Still, if you are on the if trail, you can't help noticing that we get a fistful of ifs in the lines which immediately follow Touchstone's speech. The god Hymen appears, with the brides, and this revelation is met with a hail of ifs:
DUKE: If there be truth in sight, you are my daughter.
ORLANDO: If there be truth in sight you are my Rosalind
PHOEBE: If sight and shape be true, why then my love, adieu.
ROSALIND: [to the Duke] I'll have no father if you be not he. [to Orlando] I'll have no husband, if you be not he. [to Pheobe] Nor ne'er wed woman, if you be not he.
These lines are all spoken without any reference to Touchstone's If speech, and I'd be willing to bet audiences wouldn't even make the connection.

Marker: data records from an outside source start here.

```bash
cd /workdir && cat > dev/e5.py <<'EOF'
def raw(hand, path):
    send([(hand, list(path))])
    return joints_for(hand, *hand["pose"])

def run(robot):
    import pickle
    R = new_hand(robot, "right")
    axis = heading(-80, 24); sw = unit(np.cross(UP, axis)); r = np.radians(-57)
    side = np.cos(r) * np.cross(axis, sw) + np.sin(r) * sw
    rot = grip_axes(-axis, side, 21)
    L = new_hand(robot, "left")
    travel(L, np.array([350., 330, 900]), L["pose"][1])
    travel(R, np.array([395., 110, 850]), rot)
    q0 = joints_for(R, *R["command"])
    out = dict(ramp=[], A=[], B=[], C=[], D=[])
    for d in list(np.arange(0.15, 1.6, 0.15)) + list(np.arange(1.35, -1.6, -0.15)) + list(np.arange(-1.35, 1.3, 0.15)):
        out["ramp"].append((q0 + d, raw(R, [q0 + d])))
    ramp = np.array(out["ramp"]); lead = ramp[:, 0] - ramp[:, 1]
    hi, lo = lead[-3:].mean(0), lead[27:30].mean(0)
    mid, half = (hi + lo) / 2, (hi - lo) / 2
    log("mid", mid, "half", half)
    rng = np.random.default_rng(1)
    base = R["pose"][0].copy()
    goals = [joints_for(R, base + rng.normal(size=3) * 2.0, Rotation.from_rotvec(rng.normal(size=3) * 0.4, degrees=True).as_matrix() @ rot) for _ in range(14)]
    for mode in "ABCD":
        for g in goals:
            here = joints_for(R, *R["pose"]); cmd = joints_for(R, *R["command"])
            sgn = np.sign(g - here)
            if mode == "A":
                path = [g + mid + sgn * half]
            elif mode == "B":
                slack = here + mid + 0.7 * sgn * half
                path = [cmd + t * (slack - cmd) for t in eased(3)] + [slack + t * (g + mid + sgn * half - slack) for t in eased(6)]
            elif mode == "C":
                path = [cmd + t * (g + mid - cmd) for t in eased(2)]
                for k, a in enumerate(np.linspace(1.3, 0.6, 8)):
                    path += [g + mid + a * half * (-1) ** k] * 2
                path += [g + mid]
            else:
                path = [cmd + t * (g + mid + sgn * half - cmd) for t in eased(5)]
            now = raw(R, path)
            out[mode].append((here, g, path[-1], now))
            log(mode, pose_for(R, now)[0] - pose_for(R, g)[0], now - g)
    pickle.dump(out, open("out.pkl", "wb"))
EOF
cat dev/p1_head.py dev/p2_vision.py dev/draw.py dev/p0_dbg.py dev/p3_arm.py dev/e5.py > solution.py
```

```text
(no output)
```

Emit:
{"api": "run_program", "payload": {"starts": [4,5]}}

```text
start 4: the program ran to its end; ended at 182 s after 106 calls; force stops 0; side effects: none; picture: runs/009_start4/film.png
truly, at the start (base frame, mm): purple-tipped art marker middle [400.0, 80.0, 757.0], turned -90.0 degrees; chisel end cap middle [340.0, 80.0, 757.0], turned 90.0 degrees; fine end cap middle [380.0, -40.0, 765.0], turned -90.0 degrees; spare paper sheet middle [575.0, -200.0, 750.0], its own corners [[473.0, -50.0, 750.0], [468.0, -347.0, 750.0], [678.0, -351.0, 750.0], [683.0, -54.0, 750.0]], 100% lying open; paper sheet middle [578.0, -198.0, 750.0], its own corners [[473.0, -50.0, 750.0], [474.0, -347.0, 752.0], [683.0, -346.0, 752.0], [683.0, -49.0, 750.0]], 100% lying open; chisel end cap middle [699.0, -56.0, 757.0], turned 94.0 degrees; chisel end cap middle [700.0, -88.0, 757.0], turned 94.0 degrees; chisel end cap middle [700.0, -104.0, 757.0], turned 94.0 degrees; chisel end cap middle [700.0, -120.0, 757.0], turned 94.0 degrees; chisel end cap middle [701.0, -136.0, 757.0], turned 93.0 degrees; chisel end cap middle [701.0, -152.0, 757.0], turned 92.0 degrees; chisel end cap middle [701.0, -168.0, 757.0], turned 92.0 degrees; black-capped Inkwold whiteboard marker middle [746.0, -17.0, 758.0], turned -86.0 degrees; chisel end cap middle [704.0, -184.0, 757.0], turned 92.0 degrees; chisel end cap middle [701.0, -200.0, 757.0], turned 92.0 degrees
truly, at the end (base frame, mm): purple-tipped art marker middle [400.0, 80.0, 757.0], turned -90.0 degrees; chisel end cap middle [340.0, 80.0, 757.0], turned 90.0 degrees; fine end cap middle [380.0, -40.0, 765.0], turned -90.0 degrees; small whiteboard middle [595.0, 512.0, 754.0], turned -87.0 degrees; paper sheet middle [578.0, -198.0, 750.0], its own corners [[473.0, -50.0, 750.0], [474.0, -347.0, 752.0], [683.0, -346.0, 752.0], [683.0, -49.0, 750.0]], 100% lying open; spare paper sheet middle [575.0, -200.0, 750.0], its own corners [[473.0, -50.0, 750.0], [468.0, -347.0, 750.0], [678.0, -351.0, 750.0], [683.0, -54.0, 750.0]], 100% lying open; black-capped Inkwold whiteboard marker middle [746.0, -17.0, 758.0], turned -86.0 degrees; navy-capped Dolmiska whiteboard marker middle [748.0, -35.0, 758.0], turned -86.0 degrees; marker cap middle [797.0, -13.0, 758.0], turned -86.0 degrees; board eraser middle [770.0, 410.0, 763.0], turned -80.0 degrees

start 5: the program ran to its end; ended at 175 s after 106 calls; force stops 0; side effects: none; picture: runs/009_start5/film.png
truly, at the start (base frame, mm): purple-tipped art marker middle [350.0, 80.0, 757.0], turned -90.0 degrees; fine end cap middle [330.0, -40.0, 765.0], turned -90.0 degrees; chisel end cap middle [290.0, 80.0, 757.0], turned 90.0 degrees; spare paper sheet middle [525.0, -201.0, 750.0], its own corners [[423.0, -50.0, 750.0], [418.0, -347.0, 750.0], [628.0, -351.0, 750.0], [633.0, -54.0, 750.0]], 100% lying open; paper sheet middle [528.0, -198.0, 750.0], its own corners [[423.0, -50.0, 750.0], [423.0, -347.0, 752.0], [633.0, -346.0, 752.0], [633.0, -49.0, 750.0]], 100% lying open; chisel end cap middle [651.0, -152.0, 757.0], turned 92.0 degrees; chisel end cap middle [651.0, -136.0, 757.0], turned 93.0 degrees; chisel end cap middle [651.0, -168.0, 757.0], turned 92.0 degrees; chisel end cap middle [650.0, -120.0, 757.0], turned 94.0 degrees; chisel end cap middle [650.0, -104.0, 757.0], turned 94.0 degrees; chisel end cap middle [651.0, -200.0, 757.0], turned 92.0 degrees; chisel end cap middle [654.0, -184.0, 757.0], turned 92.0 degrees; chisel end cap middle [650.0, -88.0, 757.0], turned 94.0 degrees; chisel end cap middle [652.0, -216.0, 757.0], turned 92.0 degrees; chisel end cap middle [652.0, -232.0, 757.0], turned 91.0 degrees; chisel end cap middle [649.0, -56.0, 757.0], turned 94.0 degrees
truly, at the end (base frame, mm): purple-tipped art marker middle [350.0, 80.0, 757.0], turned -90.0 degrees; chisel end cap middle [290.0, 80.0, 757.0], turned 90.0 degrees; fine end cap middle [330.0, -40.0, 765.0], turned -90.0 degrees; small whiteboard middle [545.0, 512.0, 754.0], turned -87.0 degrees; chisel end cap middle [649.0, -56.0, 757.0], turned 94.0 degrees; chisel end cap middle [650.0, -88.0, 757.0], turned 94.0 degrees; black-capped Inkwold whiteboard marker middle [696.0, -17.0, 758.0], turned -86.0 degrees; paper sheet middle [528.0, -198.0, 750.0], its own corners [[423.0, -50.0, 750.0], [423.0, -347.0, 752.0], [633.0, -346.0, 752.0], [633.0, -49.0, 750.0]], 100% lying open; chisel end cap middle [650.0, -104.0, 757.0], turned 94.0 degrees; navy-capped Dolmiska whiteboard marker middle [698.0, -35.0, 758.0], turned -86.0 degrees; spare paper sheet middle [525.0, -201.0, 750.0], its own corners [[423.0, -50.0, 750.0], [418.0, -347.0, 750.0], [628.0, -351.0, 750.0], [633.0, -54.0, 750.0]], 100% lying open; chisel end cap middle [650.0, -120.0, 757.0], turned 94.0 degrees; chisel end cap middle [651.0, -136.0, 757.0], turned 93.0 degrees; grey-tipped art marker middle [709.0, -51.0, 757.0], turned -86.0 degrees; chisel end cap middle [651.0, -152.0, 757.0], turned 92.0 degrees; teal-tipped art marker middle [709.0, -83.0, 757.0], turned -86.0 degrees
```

But if happens anyway. Much virtue in If--your if is the only peacemaker. It's fair to say that the grammatic construction "If . . . then" underlies much of the play's structure. IF a girl was banished from the court, and IF she dressed as a boy, and IF she met her boyfriend in the woods, THEN . . .
"If . . then" may be the basic fairy tale logic; any child understands. But I don't mean to pursue these ifs too curiously. Once you get started, you keep finding them everywhere. You'll even start seeing them in two of the plays key words: life and wife. This is the sort of thing that could make you mad. These ifs, which Marjorie Garber calls "imponderable," could drive you to live in "a nook, merely monastic." I'm going back to rehearsal. To hell with if.